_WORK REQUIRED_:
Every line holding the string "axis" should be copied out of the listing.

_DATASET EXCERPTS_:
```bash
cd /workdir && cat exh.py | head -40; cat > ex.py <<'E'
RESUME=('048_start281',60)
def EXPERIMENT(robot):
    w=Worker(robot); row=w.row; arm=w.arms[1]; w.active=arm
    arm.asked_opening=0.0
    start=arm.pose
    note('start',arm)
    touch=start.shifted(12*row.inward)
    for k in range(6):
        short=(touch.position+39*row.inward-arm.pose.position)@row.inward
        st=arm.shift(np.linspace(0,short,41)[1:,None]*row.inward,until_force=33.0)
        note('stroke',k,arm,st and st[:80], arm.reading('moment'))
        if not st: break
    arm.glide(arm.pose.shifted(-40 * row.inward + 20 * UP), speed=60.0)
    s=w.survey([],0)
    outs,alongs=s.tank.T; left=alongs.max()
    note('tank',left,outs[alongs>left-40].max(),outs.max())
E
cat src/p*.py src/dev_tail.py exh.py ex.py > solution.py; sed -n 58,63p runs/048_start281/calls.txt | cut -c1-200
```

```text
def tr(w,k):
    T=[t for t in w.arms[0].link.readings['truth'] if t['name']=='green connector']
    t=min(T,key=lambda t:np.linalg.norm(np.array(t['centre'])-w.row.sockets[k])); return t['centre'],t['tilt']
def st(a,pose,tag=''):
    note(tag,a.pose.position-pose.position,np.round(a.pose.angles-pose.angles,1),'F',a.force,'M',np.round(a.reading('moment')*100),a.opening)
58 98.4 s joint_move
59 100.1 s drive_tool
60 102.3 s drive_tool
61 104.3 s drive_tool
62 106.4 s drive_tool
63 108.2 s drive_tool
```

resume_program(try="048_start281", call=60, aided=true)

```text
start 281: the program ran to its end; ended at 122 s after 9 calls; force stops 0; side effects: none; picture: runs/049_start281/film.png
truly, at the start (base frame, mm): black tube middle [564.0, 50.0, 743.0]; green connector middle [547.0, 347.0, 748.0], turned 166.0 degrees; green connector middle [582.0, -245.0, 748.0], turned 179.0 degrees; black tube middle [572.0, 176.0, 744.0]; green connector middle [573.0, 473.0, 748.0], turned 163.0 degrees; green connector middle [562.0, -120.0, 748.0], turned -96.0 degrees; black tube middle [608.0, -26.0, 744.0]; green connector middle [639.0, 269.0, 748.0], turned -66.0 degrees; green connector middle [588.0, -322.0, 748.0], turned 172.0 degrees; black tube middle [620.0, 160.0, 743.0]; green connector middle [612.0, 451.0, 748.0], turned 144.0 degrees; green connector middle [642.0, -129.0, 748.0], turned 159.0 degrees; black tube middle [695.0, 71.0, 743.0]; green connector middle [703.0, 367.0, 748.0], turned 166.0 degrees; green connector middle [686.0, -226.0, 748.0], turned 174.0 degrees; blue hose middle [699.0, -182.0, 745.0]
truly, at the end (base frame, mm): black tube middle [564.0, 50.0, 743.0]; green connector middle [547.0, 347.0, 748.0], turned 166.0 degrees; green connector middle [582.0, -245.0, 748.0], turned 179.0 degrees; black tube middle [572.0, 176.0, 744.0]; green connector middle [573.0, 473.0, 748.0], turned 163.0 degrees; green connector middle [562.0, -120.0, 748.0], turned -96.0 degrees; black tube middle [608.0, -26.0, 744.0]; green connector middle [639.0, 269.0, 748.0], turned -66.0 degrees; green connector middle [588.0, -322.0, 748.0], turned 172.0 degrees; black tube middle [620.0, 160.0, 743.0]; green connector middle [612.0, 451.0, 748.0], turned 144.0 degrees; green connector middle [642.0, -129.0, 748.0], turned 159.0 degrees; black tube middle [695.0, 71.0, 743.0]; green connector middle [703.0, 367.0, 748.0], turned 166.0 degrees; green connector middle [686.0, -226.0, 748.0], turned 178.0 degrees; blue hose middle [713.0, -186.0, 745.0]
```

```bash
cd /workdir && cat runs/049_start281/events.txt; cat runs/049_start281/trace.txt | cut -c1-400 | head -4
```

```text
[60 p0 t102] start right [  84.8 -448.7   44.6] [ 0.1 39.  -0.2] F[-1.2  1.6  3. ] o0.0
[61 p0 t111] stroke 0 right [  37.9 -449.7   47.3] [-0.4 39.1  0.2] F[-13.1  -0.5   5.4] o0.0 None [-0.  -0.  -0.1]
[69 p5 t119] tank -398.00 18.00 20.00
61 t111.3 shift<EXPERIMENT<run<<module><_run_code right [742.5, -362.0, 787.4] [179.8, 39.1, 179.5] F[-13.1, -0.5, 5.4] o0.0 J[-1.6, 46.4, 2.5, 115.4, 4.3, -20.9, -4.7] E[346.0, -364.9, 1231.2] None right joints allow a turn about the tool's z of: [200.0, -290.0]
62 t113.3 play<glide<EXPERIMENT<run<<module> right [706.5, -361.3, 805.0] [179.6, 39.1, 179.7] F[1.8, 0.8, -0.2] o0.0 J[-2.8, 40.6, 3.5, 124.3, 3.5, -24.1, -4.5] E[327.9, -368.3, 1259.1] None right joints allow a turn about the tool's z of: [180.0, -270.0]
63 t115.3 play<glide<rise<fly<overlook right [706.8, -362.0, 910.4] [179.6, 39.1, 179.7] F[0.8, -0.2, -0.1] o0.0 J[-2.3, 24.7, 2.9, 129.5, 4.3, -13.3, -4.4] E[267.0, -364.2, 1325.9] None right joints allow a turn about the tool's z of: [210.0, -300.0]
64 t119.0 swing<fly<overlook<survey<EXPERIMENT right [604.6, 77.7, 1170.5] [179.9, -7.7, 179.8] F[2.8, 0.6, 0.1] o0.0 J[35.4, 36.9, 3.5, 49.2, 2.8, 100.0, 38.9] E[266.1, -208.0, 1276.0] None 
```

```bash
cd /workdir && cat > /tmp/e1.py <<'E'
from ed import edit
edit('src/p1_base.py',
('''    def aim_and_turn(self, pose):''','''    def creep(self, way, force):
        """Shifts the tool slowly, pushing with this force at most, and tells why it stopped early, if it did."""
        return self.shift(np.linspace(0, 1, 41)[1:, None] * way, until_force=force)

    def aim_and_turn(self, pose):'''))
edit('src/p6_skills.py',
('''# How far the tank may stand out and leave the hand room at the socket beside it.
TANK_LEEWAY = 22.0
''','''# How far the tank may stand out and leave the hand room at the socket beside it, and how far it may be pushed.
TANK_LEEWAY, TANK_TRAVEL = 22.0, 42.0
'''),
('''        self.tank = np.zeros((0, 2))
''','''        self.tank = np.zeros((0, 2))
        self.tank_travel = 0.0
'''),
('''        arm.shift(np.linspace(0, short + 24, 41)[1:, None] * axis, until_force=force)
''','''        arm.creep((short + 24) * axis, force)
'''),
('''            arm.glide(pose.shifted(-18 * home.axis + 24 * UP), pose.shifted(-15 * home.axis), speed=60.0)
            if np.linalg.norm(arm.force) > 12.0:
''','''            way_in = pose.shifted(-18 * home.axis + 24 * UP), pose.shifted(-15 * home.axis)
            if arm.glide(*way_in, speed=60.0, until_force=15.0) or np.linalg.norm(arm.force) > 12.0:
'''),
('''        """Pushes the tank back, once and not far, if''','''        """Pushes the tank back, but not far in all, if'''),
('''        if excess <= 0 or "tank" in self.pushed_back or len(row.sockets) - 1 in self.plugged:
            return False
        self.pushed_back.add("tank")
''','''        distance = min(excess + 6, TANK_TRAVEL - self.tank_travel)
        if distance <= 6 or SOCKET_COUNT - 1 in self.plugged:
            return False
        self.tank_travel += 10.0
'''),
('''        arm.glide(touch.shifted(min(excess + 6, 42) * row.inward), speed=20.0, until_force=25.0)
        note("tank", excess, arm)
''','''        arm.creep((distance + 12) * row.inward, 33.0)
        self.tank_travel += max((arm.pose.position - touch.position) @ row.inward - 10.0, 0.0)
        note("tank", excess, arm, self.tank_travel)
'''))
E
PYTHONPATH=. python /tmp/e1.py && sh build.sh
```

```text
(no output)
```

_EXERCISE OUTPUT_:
('''        arm.shift(np.linspace(0, short + 24, 41)[1:, None] * axis, until_force=force)
''','''        arm.creep((short + 24) * axis, force)
('''            arm.glide(pose.shifted(-18 * home.axis + 24 * UP), pose.shifted(-15 * home.axis), speed=60.0)
''','''            way_in = pose.shifted(-18 * home.axis + 24 * UP), pose.shifted(-15 * home.axis)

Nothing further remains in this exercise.